Nonostante il vasto numero di fonti primarie consultate negli archivi italiani, la lunga
bibliografia e lo sforzo di includere anche la legislazione sui soggetti coloniali, l’a. non
sembra però essere a conoscenza degli studi di Alberto Mario Banti e Carlo Bersani che
hanno già mostrato che fin dal Risorgimento la concezione della nazione italiana è di tipo
etnoculturale e la cittadinanza è attribuita principalmente sulla base della filiazione (ius
sanguinis). I problemi del libro sono particolarmente evidenti nei capitoli in cui l’a. esamina la questione della cittadinanza femminile includendovi però anche i pregiudizi antimeridionali e l’antisemitismo e facendone così delle categorie residuali, neppure nominate
negli strani titoli di questi capitoli. In ogni caso, qual è la rilevanza di questi pregiudizi
nel periodo liberale dal momento che non ebbero alcuna ripercussione sulla cittadinanza
degli abitanti delle regioni meridionali e/o di religione ebraica? Di contro, la legislazione
razzista antisemita del fascismo meritava certamente più che le poche pagine dedicatevi.
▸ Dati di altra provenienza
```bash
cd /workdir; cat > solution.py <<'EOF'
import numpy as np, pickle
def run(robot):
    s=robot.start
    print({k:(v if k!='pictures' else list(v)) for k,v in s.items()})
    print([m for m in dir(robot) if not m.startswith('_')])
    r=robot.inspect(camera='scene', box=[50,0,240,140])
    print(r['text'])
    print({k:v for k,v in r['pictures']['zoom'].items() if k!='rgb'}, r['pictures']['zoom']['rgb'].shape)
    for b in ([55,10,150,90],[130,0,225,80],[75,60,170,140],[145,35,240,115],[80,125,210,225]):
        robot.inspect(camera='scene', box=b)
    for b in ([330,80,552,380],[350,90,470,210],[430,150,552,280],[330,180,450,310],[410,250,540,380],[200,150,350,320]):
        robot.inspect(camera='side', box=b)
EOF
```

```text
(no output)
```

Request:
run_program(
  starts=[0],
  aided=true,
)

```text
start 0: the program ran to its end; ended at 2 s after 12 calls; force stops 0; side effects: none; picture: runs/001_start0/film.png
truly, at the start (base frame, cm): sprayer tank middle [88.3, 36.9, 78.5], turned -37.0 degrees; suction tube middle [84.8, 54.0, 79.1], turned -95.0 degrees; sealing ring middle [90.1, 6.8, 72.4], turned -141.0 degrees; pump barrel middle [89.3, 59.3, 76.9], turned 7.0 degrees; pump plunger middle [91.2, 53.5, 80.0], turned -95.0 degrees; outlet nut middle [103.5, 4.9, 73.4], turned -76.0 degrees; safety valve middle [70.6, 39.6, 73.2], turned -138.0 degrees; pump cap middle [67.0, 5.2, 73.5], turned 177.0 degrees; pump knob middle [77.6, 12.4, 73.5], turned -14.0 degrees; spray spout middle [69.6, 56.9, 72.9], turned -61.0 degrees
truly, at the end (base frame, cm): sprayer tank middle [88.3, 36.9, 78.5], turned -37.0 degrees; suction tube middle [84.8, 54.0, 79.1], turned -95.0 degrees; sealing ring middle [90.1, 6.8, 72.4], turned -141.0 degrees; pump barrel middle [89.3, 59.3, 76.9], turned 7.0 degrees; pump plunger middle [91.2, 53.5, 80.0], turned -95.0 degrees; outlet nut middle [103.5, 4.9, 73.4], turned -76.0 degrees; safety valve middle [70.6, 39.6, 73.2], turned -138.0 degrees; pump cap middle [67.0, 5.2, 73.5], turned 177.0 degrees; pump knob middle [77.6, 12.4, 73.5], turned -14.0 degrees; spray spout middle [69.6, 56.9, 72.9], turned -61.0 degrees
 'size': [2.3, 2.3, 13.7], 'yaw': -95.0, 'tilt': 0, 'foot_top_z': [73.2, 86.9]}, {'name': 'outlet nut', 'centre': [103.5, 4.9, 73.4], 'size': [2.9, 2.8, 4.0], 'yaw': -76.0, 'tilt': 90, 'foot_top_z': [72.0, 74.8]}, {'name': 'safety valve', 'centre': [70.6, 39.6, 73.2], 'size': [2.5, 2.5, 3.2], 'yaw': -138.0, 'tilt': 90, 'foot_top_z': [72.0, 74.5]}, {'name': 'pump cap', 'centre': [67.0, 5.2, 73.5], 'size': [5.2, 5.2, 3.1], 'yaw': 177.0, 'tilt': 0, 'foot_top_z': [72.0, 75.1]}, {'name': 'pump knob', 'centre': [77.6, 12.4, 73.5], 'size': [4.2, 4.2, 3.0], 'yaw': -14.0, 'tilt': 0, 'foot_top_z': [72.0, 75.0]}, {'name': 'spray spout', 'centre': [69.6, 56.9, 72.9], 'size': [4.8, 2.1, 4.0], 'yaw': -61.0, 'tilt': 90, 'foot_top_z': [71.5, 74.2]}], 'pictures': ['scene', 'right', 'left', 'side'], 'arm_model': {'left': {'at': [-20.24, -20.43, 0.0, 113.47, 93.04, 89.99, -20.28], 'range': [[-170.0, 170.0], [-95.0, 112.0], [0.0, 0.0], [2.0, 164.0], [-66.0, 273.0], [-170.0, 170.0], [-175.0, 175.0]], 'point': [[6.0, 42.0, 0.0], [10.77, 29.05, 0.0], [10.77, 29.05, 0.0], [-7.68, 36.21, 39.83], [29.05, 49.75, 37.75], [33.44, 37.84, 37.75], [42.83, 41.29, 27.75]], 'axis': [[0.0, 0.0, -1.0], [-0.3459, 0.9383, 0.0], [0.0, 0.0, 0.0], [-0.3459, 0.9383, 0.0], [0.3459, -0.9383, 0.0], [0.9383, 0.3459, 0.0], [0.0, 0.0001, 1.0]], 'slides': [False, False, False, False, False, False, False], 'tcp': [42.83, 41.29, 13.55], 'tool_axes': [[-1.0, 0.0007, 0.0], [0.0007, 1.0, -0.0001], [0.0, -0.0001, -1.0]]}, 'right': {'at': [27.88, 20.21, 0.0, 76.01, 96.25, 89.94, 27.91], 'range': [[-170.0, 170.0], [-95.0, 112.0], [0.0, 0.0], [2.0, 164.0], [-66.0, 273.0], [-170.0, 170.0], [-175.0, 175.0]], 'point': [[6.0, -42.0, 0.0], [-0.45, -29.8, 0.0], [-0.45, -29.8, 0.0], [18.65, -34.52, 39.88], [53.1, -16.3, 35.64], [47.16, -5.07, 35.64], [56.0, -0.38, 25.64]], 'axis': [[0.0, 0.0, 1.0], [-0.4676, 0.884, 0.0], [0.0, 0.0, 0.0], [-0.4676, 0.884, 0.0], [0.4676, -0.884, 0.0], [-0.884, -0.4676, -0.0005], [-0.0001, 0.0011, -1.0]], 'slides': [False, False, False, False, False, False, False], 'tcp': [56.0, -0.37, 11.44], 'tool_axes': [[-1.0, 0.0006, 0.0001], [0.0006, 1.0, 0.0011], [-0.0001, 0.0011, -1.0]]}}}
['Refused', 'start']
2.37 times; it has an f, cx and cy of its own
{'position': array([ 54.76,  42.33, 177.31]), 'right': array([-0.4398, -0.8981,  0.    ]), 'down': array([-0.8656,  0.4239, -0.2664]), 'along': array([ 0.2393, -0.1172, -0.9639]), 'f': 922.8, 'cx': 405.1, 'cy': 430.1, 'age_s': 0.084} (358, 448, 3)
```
Infine non si comprende perché l’a. si sia fermata al 1950. Il vero termine ad quem di
questa storia dovrebbe essere la legge sulla cittadinanza del 1992, che ha rafforzato ulteriormente lo ius sanguinis (alle spese dello ius soli come hanno rilevato Giovanna Zincone
e Guido Tintori) e reso più difficile la naturalizzazione nel caso di residenti la cui origine
non sia l’Unione Europea. Si tratta di una legge che rappresenta un’involuzione rispetto
a quella del 1912 e i cui fini di discriminazione su base etnico-razziale sono evidenti. La
pubblicazione di questo libro confuso e ripetitivo da parte di una casa editrice americana
non certo minore solleva la questione del referaggio: perché non ha funzionato? E che fine
ha fatto la figura del redattore editoriale?